Monday, May 13, 2013

Barbara Lee Smith Shares Her "Journey"

Barbara Lee Smith at CQA meeting
Barbara Lee Smith’s love affair with land, sea and sky is reflected masterfully in her sweeping, impressionistic landscapes that first envelop, then easily draw the viewer into the scene for greater contemplation. The Gig Harbor, WA artist shared both her passion for place and her creative techniques with CQA members at the group’s May 11 meeting.
CQA members view image of "Wind" (48" x 25")

In her talk, titled “Sources: A Journey of Life and Art,” Smith described how she plans for the maximum creative accomplishment to be achieved even before embarking on one of her journeys, whether it’s to be a first trip to Umbria, or two weeks at an artists’ colony near Chicago…or even a walk from her house to her adjacent studio. “It’s the internal expectations that build up in you as you plan that matter,” she says.

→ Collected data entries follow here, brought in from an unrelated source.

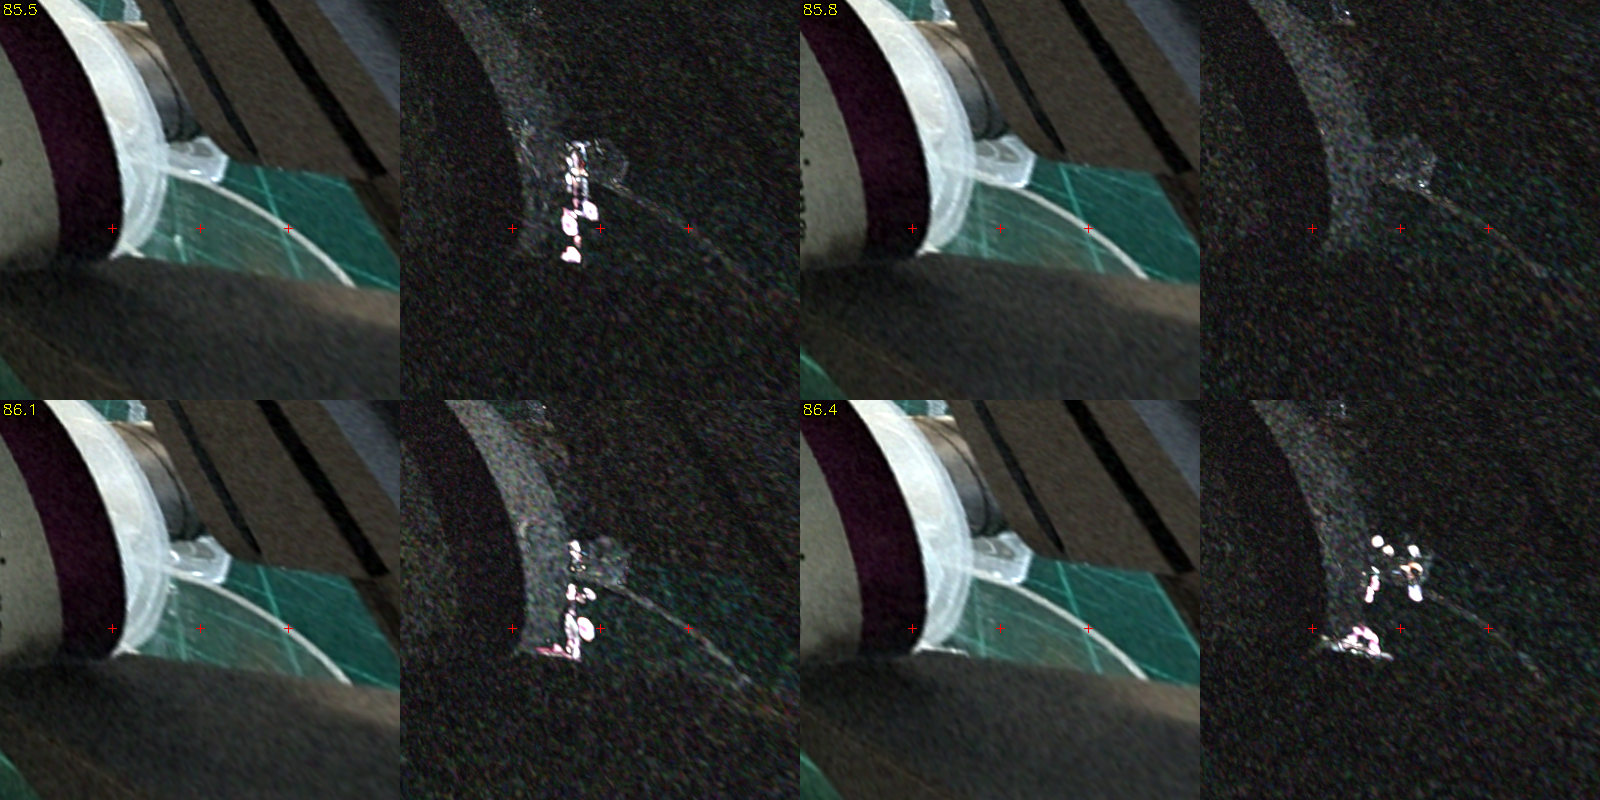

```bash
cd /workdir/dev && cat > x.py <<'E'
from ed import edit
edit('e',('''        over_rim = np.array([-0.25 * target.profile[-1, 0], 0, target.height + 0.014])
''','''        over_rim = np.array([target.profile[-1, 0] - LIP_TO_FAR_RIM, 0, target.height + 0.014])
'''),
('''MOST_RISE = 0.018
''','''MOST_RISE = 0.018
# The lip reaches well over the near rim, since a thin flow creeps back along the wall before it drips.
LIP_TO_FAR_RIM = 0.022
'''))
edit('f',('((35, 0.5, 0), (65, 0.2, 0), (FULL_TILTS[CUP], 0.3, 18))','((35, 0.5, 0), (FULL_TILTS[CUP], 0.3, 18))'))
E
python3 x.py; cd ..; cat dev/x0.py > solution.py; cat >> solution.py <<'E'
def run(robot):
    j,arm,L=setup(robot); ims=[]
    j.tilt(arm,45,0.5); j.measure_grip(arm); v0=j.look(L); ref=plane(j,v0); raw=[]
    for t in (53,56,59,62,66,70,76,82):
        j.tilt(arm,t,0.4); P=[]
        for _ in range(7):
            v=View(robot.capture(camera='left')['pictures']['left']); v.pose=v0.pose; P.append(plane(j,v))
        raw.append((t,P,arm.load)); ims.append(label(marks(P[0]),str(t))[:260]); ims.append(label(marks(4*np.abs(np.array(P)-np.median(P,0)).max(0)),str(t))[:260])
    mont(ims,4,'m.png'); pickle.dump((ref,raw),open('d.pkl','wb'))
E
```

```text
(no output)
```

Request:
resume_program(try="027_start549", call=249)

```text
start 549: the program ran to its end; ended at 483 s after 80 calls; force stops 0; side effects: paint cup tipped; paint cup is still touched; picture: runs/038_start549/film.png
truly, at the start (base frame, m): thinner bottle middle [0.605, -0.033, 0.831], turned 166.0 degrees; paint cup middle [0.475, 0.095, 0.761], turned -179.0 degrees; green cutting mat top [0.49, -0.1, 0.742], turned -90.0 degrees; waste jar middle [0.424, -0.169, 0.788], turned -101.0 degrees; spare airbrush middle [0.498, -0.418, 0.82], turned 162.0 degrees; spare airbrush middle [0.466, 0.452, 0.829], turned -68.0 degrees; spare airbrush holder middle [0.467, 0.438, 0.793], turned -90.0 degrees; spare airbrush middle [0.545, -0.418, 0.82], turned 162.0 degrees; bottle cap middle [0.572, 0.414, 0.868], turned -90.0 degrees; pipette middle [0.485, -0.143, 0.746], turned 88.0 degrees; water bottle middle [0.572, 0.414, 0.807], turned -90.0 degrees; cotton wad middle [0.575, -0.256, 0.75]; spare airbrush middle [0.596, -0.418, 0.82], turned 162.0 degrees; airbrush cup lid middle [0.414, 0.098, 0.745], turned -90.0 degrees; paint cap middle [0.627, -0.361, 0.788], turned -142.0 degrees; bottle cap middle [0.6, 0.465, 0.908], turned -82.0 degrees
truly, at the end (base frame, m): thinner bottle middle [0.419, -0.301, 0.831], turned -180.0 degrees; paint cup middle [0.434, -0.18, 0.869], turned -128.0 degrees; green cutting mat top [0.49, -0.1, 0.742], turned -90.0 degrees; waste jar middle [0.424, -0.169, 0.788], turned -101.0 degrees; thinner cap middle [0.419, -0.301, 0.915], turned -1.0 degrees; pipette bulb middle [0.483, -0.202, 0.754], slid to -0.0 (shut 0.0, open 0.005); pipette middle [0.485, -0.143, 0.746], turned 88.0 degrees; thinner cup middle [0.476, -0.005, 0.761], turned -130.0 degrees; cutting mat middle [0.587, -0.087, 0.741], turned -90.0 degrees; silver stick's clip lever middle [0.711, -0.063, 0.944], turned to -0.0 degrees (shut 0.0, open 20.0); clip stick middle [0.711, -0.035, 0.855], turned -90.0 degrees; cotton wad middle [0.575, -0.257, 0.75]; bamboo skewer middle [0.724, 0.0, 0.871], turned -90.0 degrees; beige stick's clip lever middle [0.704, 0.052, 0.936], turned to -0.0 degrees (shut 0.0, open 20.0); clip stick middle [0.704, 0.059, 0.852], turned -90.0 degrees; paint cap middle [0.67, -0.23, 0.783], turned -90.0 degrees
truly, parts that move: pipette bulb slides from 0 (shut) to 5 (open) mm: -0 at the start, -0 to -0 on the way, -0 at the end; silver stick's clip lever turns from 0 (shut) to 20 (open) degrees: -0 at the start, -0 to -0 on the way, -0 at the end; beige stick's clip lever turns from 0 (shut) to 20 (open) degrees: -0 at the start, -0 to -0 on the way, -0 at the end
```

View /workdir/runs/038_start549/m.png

Arriving at a destination, Smith takes lots of photographs to help her remember the essence of the place once she’s back home in her studio. She urges all travelers, “At the very least look carefully around you—at what’s in front of you, to the left, the right, above and behind you. Allow yourself to get uncomfortably close to the scene…let yourself get purposefully lost in your surroundings.” She advises to “be quiet…observe, listen to sounds, especially the musicality of foreign languages—you don’t need to know what’s being said.” And of course she writes down her thoughts and ideas continually, to capture what it is about a place that speaks to her.
"Old Growth" (18" x 35") as displayed at the meeting

Not all of her work depicts the foreign or the exotic, however. One series is based on her daily observations of the construction of the Second Narrows Bridge in Tacoma, while others celebrate her lifelong affinity for water—rivers, surf, lakes and ponds. She grew up near the Atlantic Ocean in Cape May, NJ, and now relishes being near the “very different” Pacific.
"The River" triptych (92" x 50")
A small seascape, as displayed at the meeting

Back in her studio, Smith will draw on her photos, observations and notes and begin a piece by using the “mind-mapping” technique, then may move on to a rough diagram full of notes. Once she begins creating the piece itself, she works entirely with Lutradur® as her “canvas,” a material she purchases “by the carloads.” She will apply acrylic paints and silk pigments to what can turn out to be many layers of this non-woven, polyester material that is something of a cross between cloth and paper. Often she will print a portion of an appropriate map on a piece of Lutradur® and add it to the work in a collage technique. She uses Wonder-Under® to adhere the layers to each other.
A portion of Smith's "mind map" for a new piece
A portion of Smith's annotated sketch in developing a new piece

Many of Smith’s pieces are quite large—you could say they measure in feet more than in inches—and some can take up an entire wall, inviting the viewer to feel a part of a near-life-size experience. A multi-part piece exhibited at Bellevue Arts Museum’s “High Fiber Diet” in February of this year measured 7 feet high by 15 feet wide. “That one took me two and a half months, full time, to complete,” says Smith.
"Oyster Light," a 5-part piece measuring 15' wide by 7' high, as seen in Smith's studio. The piece was later displayed at the Bellevue Arts Museum's "High Fiber Diet" exhibition

Often the size is determined by what she can reasonably get through her sewing machine: “All those layers make the piece pretty stiff.” A number of her larger works comprise 2, 3 or more separate elements, sometimes of different sizes, hung together as a single piece. An example of this is a multi-part work titled “Salt, Sand, Stone” that resulted from her visit to the Great Salt Lake to view the spiral jetty. This work includes a number of 12-inch squares and even smaller units, combined with a cluster of long, vertical strips.
A small unit from Smith's "Salt, Sand, Stone" piece

Working on a table measuring 4 x 12 feet, she sprays paint, daubs with foam brushes and scrapes with a credit card on large pieces of the Lutradur®--“I love the chaotic aspect!”—then stands back to study the piece. At that point she will cut out portions that she will use, discard others that “aren’t working,” etc., and begin to create her layers. A number of her pieces include a “lacy” rendering for wave-top foam. She achieves this by lightly melting the edges of the Lutradur® with a large heat gun. Once satisfied with the piece as a whole, Smith will use a soldering iron to melt the edges, thus sealing all the layers. And then comes the stitching…
View of Smith's studio

View of Smith's studio

Smith “quilts” her pieces entirely from the back side, with standard sewing thread in the needle (size 100, 110 or even larger) and rayon thread in the bobbin, using a “retrofitted Bernina” sewing machine that lacks feed dogs so she can maneuver the piece easily in all directions. She creates a “drawing” as she stitches in random, curving lines that, rather appropriately, share much of the appearance of the contour lines used on topographic maps.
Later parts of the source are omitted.